While a significant amount of Chatterjee’s research has focused on faces, he also champions the idea that our physical environment can be aesthetically impactful too. As the majority of our time is spent indoors, it is essential to understand how architecture influences our wellbeing. An early study from his lab explored whether the brain’s response to architectural beauty shows the same activation seen in response to other beautiful things, like attractive faces (Vartanian et al., 2013).
With the help of architectural experts, the researchers identified images (figure 5) displaying various architectural design elements (i.e., ceiling heights, room shape, openness) and asked participants for beauty ratings of each. They found increased activation of the ventral medial prefrontal cortex in response to perceived architectural beauty, which suggests that our aesthetic appreciation of faces and places are very similar.
Recently, Chatterjee and his lab combined insights from fMRI brain imaging 6 and semantic network analysis (figure 6) to deeper understand what informs our environmental aesthetic judgments (Coburn et al., 2020). They discovered that three main characteristics of architecture seem to underpin how good or bad an environment makes us feel.
1– fascination (how much you would want to explore), 2– hominess (how comfortable you feel), and 3– coherence (how organised the space feels). Most surprisingly, they found that within the occipital cortex, our visual system is capable of distinguishing between these three architectural components. Previously, this level of differentiation was thought to only occur elsewhere in the brain. Chatterjee assures us that these continued developments are just beginning and that he hopes to continue investigating our experiences with architecture environments in a real-world setting, using mobile EEG and infrared spectroscopy, as he acknowledges laboratory settings cannot capture the full experience of being somewhere.
Finally, Chatterjee rounded out his talk by examining the nature of our aesthetic engagements with artworks.
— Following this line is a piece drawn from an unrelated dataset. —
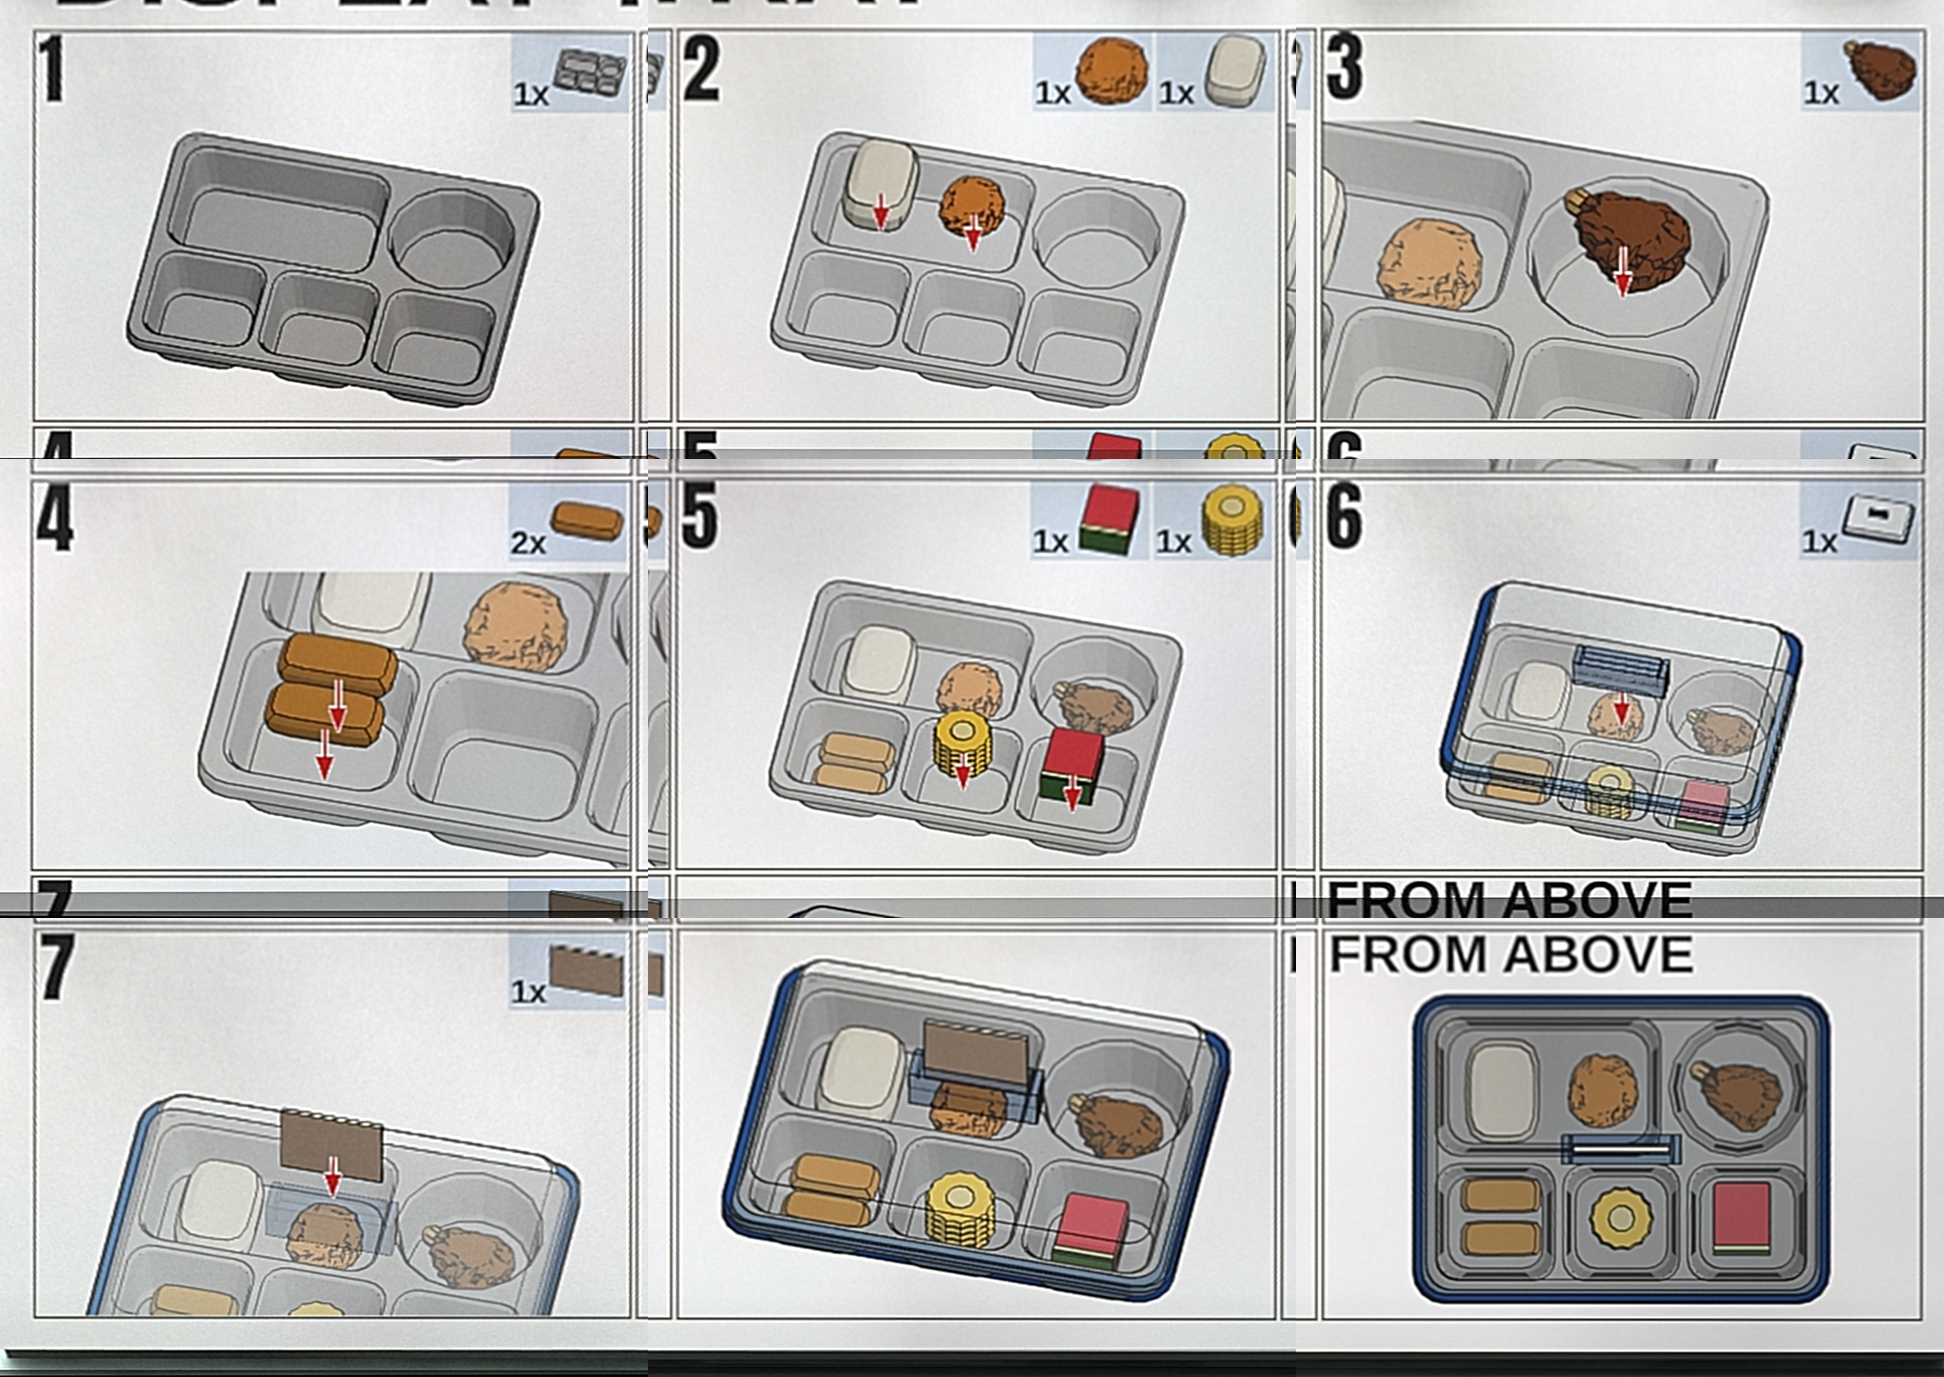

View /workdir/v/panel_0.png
A surprising and not-well-understood finding in the neuroscience of art, is the activation of the motor system in response to static artworks (Umilta, et al, 2012). Some hypothesise that this is an approach-avoidance response (Ishizu & Zeki, 2011), while others suggest it may be an physiological mirroring in the same brain regions responsible for the of the artist's movements (Freeberg & Gallese, 2007). A recent study from Chatterjee’s lab asked if this motor activation impacts aesthetic appreciation (Humphries et al., 2020). They examined whether motor impairments in someone with Parkinson’s disease had an influence on their aesthetic experience. By comparing Pollock’s “action paintings” to Mondrian’s more static “neo-plastic paintings,” (figure 7) they found that people with Parkinson’s disease had significantly lower perception of movement in both types of artworks, and found evidence of a substantially altered relationship between motion and aesthetic appreciation.
After taking us through the breadth of his research in exploring the underpinnings of our aesthetic experiences, Chatterjee finished his talk with a call to action. He wants to inspire a new generation of aesthetics researchers to keep seeking answers to difficult and unasked questions regarding the nature of aesthetic experiences. He stresses that it is incumbent upon us all to demonstrate why aesthetics matter in a world that is continually undermining the importance and transformative potential of art.